The real test of their final three-step pipeline was how well it would work on samples collected outside the well-controlled experimental setting of a lab. The team applied it to stool collected from a clinical trial of a possible COVID-19 treatment in the Stanford School of Medicine and found that their method allowed them to reliably measure the amount of RNA, a result that they hope will encourage widespread adoption of their technique.

The ability to consistently measure viral RNA in stool samples will be useful in future COVID-19 research.
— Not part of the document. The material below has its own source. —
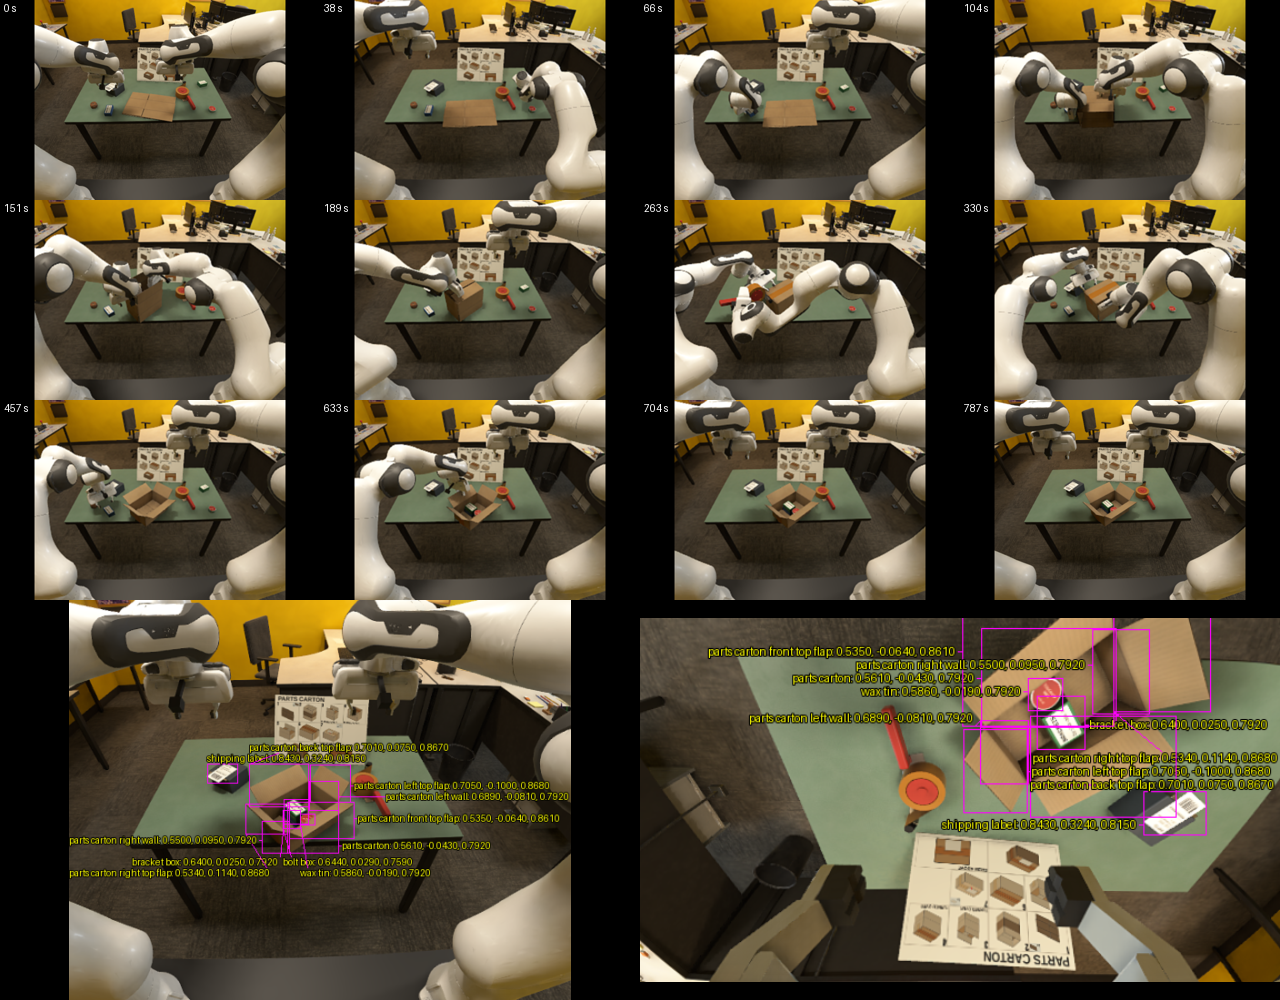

For example, viral RNA in stool may be correlated with patient outcomes, and the length of time that it remains in stool may indicate how effective the immune system is against SARS-CoV-2. Accurately measuring viral RNA can be applied to wastewater-based epidemiology, work currently being done by co-author Alexandria Boehm. Samples collected from sewage treatment plants can be analyzed to estimate how much of the virus is in a population, so researchers can survey the spread of the disease in real-time.

The authors have applied for a patent and are using the methods for ongoing research in the lab. The techniques can also be applied to detecting other coronaviruses in the future. “The main hope for me is that other researchers read this and see our proposed pipeline as reasonable and worth using,” said Han.

Bhatt is a faculty fellow at Stanford ChEM-H and is also a member of Bio-X, the Cardiovascular Institute, the Maternal & Child Health Research Institute, and the Stanford Cancer Institute. Other Stanford co-authors include Soumaya Zlitni, Erin F. Brooks, Summer E. Vance, Marlene Wolfe, Upinder Singh, Prasanna Jagannathan, and Benjamin A. Pinksy.